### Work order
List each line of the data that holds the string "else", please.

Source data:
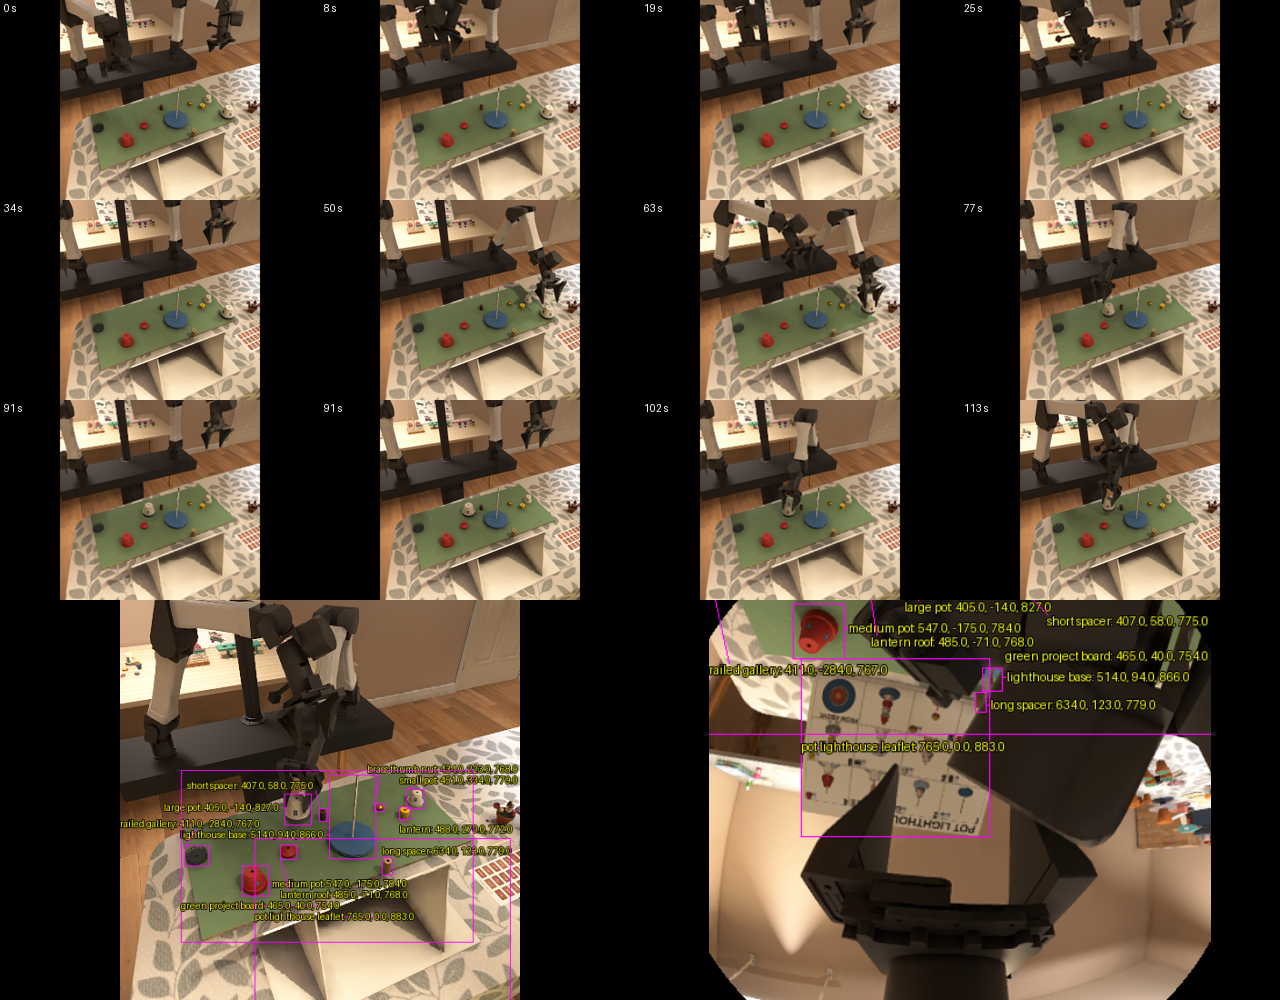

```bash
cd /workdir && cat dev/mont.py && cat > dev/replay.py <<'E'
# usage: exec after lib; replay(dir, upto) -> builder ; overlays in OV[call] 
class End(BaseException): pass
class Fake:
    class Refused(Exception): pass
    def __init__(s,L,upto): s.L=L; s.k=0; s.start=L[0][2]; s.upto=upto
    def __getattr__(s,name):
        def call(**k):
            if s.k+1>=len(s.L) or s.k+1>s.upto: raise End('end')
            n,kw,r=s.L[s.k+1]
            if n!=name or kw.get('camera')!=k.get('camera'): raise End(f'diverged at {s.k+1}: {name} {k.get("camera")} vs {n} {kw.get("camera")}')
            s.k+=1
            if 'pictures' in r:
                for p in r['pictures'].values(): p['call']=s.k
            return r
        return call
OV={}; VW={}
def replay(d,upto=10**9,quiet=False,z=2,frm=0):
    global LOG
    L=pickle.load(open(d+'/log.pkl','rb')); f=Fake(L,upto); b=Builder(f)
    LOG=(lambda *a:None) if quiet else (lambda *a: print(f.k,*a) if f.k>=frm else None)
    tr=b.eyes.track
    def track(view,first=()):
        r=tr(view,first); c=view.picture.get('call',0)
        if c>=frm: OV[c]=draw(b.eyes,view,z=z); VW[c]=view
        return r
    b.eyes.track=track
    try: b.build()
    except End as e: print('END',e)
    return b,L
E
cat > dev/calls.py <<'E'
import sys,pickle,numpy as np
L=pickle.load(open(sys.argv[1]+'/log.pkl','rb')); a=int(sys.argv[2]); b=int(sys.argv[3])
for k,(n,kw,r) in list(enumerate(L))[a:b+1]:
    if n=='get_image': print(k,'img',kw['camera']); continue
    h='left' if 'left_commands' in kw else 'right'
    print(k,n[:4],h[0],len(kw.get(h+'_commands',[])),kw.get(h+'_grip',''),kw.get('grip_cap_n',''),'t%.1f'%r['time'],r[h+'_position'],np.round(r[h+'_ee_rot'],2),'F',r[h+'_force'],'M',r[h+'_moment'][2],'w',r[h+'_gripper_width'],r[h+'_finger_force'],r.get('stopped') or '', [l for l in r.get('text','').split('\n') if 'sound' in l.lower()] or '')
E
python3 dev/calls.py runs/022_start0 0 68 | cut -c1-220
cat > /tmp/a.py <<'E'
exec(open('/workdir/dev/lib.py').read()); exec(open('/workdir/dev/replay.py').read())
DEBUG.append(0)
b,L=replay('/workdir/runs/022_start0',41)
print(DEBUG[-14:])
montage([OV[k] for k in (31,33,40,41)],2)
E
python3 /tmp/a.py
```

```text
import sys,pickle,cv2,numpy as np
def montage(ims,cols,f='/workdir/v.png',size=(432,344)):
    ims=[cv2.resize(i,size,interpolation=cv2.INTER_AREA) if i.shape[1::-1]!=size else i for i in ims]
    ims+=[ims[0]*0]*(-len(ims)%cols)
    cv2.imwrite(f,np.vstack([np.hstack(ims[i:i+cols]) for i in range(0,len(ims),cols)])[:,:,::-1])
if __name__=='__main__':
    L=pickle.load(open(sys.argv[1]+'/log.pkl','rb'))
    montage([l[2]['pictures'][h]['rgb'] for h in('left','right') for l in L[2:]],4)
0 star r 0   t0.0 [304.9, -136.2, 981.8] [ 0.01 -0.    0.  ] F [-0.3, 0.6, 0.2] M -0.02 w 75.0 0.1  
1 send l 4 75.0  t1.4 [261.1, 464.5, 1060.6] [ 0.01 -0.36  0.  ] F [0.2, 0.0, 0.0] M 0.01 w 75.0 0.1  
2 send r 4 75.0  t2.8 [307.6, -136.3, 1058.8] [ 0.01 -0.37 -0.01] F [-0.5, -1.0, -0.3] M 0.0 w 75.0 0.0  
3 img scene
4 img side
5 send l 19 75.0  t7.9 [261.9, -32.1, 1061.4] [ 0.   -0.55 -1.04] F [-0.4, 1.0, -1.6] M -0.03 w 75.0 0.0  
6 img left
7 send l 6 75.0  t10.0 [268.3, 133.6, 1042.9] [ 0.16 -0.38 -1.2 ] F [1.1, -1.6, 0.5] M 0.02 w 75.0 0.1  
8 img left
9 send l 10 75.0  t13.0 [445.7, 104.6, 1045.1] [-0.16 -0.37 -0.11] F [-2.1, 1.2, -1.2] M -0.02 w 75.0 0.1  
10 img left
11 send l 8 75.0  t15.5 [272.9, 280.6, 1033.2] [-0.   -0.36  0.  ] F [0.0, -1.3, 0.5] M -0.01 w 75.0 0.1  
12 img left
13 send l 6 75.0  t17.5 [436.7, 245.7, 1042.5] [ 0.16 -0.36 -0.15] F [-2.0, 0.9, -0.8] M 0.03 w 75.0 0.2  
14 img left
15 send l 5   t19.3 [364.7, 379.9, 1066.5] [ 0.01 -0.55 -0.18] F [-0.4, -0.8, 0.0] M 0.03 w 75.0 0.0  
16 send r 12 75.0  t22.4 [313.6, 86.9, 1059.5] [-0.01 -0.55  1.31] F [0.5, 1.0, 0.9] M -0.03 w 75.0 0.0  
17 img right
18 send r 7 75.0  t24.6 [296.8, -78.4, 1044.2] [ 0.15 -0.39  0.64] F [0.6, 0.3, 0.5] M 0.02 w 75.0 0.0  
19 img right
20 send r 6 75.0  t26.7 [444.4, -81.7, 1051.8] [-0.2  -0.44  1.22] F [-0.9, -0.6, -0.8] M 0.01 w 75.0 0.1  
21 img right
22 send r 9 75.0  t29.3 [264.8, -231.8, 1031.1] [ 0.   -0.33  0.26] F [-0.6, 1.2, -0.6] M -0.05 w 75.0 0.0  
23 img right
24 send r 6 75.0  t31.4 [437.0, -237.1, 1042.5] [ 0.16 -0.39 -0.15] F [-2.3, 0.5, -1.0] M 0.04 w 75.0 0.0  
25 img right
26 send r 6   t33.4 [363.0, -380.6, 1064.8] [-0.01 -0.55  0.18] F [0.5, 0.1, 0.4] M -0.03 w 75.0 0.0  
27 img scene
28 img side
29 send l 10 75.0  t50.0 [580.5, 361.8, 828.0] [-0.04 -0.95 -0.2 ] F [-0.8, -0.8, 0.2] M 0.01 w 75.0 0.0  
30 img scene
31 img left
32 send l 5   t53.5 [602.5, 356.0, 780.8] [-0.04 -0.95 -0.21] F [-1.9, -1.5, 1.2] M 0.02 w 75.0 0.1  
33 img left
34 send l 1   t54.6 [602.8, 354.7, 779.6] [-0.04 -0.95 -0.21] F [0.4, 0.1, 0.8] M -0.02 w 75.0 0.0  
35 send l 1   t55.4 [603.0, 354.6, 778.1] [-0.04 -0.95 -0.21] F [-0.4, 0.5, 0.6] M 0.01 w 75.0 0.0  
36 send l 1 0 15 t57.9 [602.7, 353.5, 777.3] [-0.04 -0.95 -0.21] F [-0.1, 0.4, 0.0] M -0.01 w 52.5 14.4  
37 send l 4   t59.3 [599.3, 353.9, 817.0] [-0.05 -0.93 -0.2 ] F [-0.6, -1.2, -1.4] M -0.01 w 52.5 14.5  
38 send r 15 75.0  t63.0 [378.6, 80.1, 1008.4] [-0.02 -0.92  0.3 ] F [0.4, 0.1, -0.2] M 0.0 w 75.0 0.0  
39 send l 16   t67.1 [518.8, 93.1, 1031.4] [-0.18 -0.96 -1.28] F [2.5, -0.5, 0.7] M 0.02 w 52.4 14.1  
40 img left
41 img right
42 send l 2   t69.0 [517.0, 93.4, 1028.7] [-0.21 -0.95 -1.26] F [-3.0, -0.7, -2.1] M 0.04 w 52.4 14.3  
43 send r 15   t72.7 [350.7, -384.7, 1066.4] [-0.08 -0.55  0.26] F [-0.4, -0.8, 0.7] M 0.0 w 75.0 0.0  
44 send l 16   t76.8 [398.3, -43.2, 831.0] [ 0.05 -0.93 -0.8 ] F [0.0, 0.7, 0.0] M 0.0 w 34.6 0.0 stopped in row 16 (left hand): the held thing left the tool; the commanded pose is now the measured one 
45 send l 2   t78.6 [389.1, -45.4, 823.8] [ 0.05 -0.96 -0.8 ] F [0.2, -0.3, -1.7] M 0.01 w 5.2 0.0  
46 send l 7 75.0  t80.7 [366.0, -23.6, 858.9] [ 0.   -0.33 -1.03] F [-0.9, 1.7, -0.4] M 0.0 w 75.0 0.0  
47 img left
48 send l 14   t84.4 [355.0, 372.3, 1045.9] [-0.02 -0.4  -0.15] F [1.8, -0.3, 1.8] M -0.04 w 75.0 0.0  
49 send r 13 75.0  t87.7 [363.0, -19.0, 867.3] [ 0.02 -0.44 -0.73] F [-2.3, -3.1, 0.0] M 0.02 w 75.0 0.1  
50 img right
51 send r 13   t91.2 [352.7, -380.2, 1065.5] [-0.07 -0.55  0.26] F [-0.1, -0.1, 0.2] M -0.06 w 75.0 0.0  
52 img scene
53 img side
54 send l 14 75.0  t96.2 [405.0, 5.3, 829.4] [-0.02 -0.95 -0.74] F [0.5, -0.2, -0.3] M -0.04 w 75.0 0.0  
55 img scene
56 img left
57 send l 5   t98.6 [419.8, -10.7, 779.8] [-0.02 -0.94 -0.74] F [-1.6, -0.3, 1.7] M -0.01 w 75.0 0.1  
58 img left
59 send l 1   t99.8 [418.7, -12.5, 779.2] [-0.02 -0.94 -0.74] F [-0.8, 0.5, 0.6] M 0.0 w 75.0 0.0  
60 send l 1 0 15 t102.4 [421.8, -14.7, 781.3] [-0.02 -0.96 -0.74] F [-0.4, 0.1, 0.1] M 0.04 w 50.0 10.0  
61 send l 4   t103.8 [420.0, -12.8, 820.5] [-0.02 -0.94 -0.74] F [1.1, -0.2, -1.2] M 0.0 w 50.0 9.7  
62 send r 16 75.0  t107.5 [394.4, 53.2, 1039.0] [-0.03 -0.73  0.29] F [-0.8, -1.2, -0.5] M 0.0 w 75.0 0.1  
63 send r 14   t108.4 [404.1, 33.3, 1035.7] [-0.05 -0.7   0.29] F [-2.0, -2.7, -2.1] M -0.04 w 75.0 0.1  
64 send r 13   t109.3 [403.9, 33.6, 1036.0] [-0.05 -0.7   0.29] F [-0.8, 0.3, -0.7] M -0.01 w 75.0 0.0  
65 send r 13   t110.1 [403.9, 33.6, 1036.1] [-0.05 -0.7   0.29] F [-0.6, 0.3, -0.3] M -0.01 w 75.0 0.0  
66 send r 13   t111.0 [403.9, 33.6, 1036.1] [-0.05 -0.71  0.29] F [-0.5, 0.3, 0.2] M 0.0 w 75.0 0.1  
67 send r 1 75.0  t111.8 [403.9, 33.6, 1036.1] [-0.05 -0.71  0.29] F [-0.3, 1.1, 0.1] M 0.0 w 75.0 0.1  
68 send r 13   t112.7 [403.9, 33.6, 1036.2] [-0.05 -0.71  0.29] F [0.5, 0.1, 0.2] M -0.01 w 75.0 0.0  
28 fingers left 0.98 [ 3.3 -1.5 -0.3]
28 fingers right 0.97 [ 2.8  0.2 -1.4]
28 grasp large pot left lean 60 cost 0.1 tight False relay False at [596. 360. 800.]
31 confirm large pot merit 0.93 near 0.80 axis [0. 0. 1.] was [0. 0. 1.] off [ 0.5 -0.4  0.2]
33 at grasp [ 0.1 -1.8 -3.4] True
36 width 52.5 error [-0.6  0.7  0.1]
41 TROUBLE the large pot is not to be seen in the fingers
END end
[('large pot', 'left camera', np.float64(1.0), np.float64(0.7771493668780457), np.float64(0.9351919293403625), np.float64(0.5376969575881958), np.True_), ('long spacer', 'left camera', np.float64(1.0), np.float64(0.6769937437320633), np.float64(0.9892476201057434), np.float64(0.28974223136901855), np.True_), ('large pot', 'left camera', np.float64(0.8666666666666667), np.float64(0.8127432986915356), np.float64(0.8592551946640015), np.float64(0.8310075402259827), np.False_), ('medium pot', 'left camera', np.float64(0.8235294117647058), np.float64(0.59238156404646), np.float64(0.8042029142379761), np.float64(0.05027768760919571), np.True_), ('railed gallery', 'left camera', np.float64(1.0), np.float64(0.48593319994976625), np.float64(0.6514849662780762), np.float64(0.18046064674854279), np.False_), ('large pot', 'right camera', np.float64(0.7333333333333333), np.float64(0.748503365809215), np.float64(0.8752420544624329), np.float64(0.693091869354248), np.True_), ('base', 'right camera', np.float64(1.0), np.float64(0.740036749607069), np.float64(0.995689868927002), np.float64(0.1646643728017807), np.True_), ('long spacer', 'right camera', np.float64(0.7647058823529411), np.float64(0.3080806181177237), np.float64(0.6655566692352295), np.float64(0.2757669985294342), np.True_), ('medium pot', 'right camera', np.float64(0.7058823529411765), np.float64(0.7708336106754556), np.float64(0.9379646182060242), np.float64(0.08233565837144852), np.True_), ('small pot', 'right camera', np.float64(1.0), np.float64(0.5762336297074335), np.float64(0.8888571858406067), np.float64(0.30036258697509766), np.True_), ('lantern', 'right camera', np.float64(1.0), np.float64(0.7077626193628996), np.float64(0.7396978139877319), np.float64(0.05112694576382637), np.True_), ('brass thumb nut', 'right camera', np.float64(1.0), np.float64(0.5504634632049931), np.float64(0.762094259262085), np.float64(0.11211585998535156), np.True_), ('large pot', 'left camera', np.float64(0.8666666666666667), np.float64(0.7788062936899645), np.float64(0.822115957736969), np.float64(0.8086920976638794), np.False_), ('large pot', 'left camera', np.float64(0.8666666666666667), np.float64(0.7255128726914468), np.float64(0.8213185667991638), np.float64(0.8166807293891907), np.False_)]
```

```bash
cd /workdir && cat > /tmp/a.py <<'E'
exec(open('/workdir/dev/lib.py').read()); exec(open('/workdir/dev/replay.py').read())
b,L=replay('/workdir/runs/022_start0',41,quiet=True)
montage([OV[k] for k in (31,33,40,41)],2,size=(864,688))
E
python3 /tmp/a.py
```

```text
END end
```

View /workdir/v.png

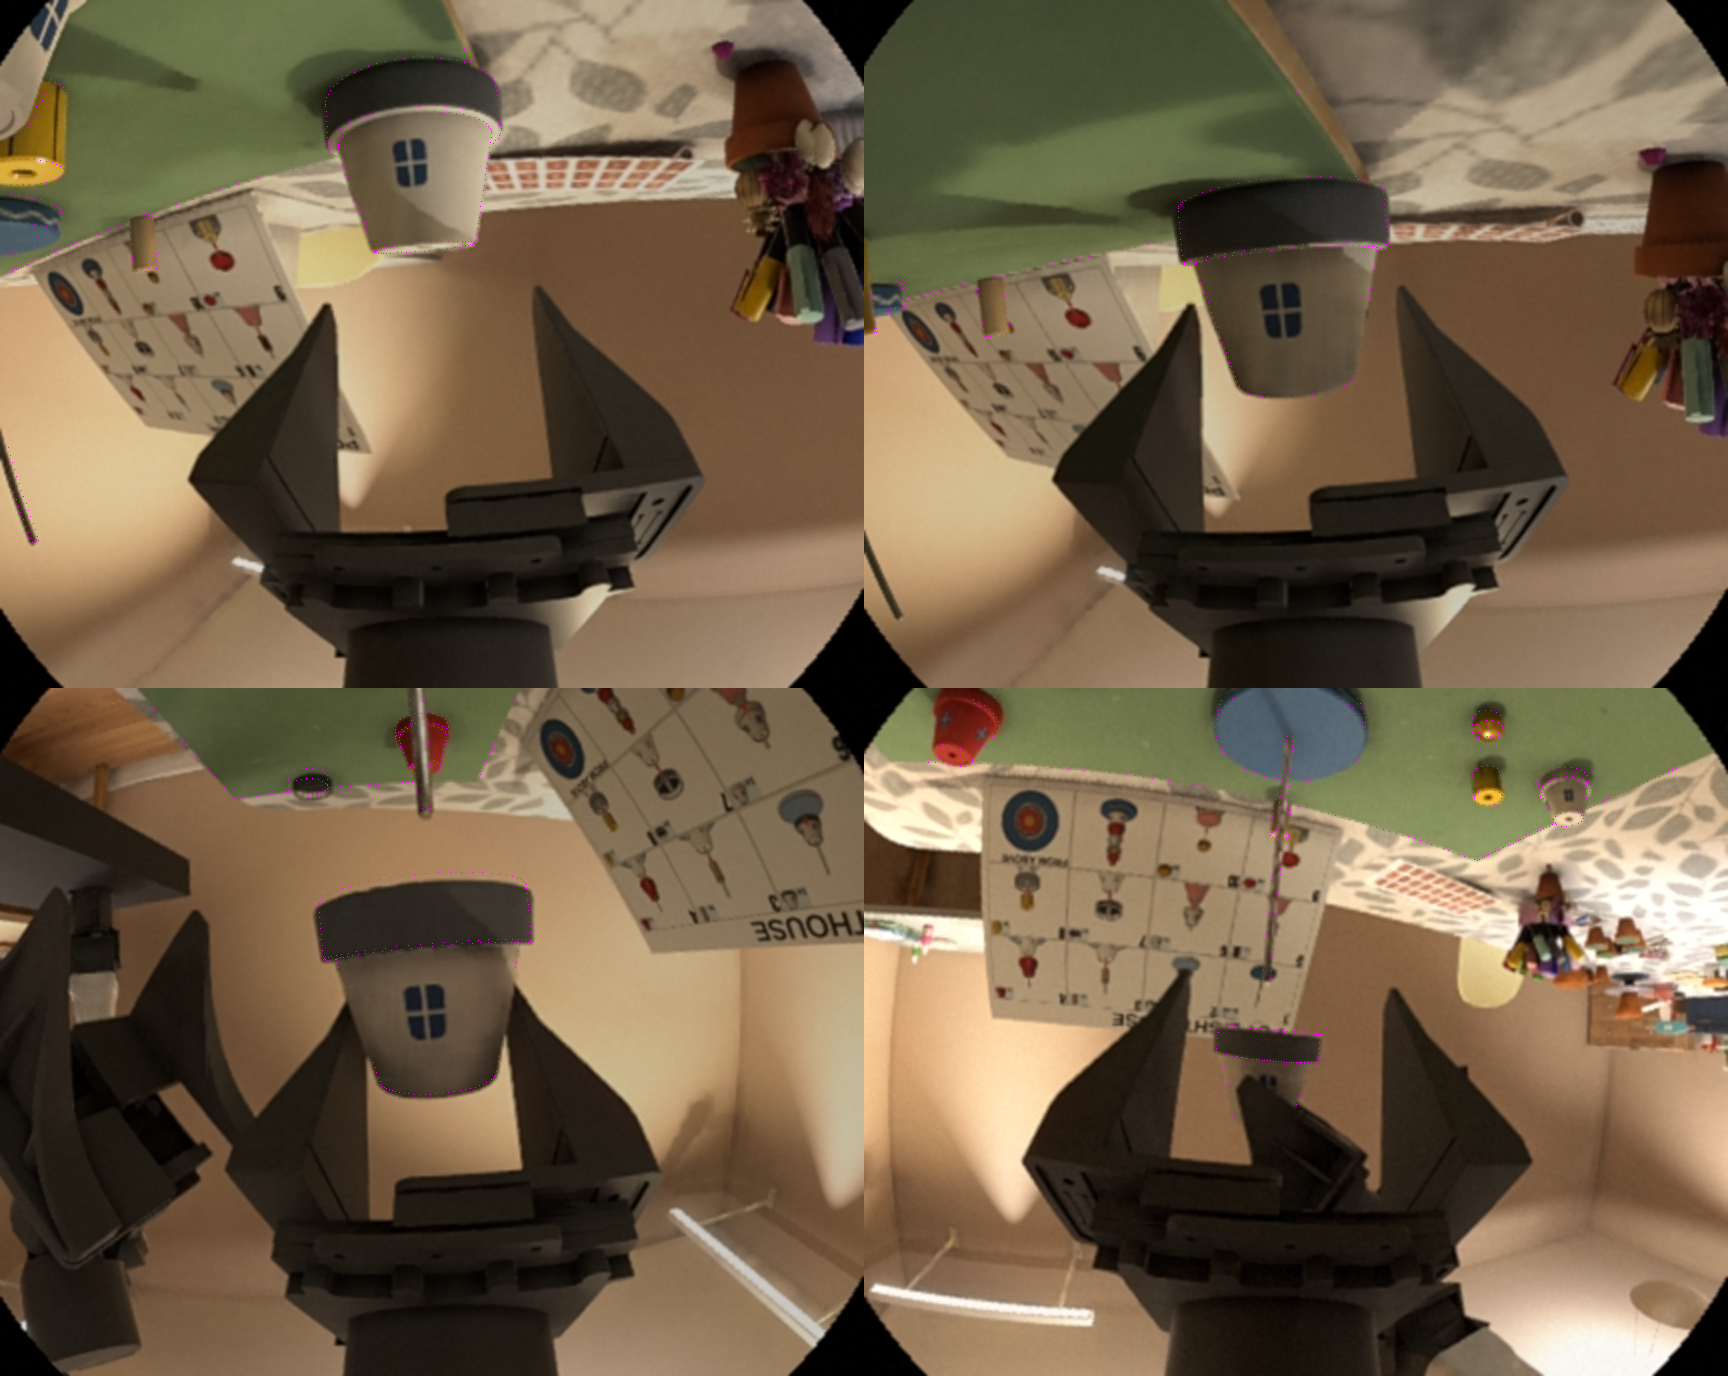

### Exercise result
    LOG=(lambda *a:None) if quiet else (lambda *a: print(f.k,*a) if f.k>=frm else None)
    h='left' if 'left_commands' in kw else 'right'
    ims=[cv2.resize(i,size,interpolation=cv2.INTER_AREA) if i.shape[1::-1]!=size else i for i in ims]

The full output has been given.